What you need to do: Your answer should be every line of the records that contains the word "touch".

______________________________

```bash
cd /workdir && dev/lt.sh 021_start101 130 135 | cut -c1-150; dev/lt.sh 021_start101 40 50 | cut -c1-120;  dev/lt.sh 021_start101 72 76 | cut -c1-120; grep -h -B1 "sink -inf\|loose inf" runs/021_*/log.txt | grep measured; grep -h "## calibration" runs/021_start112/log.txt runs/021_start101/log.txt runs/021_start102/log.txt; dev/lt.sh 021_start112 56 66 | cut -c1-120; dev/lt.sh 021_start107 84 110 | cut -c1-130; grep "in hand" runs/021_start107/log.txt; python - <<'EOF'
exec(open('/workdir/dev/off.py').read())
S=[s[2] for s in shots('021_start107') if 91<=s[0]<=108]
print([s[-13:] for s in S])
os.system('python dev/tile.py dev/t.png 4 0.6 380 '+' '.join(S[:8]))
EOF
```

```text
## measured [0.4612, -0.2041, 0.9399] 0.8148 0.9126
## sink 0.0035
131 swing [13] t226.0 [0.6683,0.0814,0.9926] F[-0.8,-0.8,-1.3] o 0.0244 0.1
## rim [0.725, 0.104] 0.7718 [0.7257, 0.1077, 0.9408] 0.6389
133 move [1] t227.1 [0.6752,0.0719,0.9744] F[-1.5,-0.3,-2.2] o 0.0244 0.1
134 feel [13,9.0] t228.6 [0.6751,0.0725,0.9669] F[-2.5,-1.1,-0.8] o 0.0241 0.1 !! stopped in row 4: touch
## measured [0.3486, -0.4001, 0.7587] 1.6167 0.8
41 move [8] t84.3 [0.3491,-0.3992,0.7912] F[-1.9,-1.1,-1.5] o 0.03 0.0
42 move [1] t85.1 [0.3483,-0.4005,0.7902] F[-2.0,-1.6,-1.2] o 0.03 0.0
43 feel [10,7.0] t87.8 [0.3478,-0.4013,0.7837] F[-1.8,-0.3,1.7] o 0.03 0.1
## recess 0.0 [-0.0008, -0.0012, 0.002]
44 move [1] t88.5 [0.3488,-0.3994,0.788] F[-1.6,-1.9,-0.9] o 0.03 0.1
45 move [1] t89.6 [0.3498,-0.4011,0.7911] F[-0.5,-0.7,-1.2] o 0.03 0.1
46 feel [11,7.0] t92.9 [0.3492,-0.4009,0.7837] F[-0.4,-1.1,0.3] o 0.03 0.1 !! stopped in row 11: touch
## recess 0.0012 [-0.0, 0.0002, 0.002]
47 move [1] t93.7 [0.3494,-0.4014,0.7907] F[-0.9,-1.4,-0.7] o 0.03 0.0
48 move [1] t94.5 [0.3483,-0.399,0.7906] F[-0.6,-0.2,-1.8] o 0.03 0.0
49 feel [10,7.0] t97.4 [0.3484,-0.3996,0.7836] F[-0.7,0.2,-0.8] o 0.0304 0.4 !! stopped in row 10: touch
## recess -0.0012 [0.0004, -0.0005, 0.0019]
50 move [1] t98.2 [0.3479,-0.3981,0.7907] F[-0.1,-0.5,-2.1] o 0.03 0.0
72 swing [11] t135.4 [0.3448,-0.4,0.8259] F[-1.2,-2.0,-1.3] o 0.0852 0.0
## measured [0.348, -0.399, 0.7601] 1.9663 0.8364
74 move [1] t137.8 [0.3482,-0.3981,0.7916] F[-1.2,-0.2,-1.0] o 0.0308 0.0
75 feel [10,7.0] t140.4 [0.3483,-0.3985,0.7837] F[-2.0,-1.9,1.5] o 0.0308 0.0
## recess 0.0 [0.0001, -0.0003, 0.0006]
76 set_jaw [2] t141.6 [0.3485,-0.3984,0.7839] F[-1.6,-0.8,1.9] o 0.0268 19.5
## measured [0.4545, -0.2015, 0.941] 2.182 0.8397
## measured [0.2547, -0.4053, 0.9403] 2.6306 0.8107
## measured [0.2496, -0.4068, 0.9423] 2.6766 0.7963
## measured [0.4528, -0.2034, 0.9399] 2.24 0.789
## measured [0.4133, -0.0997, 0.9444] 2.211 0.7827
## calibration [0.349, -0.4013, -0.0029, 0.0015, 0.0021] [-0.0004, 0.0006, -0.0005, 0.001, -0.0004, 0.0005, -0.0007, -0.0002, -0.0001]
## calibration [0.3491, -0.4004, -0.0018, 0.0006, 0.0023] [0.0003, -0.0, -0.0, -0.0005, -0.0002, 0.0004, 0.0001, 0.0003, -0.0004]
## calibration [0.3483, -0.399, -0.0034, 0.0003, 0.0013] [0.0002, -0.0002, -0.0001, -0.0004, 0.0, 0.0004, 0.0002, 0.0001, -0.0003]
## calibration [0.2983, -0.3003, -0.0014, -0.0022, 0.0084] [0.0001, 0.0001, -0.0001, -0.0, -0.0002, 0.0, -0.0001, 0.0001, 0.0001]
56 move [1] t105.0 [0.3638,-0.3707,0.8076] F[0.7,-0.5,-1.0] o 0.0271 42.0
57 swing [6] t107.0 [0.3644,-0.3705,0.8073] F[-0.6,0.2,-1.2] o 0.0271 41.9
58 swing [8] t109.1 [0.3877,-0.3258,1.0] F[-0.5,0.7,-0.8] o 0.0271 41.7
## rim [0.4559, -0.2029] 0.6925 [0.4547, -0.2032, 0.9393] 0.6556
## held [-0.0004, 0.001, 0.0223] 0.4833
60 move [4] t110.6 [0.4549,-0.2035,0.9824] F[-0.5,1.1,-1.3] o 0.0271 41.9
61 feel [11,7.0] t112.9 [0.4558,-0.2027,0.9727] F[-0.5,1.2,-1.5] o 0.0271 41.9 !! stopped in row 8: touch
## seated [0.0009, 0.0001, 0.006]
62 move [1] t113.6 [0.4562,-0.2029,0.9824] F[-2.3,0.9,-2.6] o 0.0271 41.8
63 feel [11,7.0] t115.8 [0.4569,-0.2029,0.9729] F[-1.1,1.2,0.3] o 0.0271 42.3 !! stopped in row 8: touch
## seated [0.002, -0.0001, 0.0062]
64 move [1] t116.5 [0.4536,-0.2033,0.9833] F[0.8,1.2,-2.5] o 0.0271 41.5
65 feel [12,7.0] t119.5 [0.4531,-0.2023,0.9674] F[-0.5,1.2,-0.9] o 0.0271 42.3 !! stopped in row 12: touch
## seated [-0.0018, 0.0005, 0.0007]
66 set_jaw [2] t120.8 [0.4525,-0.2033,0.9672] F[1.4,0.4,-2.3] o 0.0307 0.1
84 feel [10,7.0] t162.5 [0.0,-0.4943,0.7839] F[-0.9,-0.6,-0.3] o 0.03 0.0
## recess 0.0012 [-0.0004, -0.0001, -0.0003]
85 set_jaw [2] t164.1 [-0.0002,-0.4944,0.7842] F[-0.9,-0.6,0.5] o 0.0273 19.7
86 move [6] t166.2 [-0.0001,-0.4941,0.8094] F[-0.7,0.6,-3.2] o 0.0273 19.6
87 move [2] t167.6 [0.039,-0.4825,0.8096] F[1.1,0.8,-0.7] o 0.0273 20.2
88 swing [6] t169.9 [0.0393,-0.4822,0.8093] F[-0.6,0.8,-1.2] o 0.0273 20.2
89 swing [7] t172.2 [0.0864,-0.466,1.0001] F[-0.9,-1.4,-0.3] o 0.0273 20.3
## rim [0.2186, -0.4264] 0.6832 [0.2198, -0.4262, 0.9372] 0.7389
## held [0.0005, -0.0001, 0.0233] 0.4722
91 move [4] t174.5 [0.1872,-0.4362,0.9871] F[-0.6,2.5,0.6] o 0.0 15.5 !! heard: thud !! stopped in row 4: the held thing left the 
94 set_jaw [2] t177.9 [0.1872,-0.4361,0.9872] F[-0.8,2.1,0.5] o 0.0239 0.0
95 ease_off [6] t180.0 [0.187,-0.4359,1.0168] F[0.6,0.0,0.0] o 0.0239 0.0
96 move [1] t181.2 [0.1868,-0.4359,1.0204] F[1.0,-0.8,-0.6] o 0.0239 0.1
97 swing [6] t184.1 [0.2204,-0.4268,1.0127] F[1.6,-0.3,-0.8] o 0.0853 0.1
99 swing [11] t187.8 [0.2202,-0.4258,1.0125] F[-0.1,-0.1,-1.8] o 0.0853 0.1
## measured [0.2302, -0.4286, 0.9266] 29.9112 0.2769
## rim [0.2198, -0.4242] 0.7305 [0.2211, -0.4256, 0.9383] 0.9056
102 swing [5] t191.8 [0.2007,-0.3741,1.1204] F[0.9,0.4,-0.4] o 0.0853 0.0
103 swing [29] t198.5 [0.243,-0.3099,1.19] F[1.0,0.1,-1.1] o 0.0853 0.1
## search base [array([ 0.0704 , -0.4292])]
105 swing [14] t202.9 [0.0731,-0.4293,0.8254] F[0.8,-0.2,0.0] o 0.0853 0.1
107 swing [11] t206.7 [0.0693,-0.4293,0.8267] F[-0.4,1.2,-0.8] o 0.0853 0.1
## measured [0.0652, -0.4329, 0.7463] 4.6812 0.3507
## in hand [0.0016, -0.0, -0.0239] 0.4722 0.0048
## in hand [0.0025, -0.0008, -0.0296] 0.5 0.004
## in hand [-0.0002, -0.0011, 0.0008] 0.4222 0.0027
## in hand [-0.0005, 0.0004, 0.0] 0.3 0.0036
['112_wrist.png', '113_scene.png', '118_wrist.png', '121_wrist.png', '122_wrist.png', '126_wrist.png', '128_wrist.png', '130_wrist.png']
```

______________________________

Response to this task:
134 feel [13,9.0] t228.6 [0.6751,0.0725,0.9669] F[-2.5,-1.1,-0.8] o 0.0241 0.1 !! stopped in row 4: touch
46 feel [11,7.0] t92.9 [0.3492,-0.4009,0.7837] F[-0.4,-1.1,0.3] o 0.03 0.1 !! stopped in row 11: touch
49 feel [10,7.0] t97.4 [0.3484,-0.3996,0.7836] F[-0.7,0.2,-0.8] o 0.0304 0.4 !! stopped in row 10: touch
61 feel [11,7.0] t112.9 [0.4558,-0.2027,0.9727] F[-0.5,1.2,-1.5] o 0.0271 41.9 !! stopped in row 8: touch
63 feel [11,7.0] t115.8 [0.4569,-0.2029,0.9729] F[-1.1,1.2,0.3] o 0.0271 42.3 !! stopped in row 8: touch
65 feel [12,7.0] t119.5 [0.4531,-0.2023,0.9674] F[-0.5,1.2,-0.9] o 0.0271 42.3 !! stopped in row 12: touch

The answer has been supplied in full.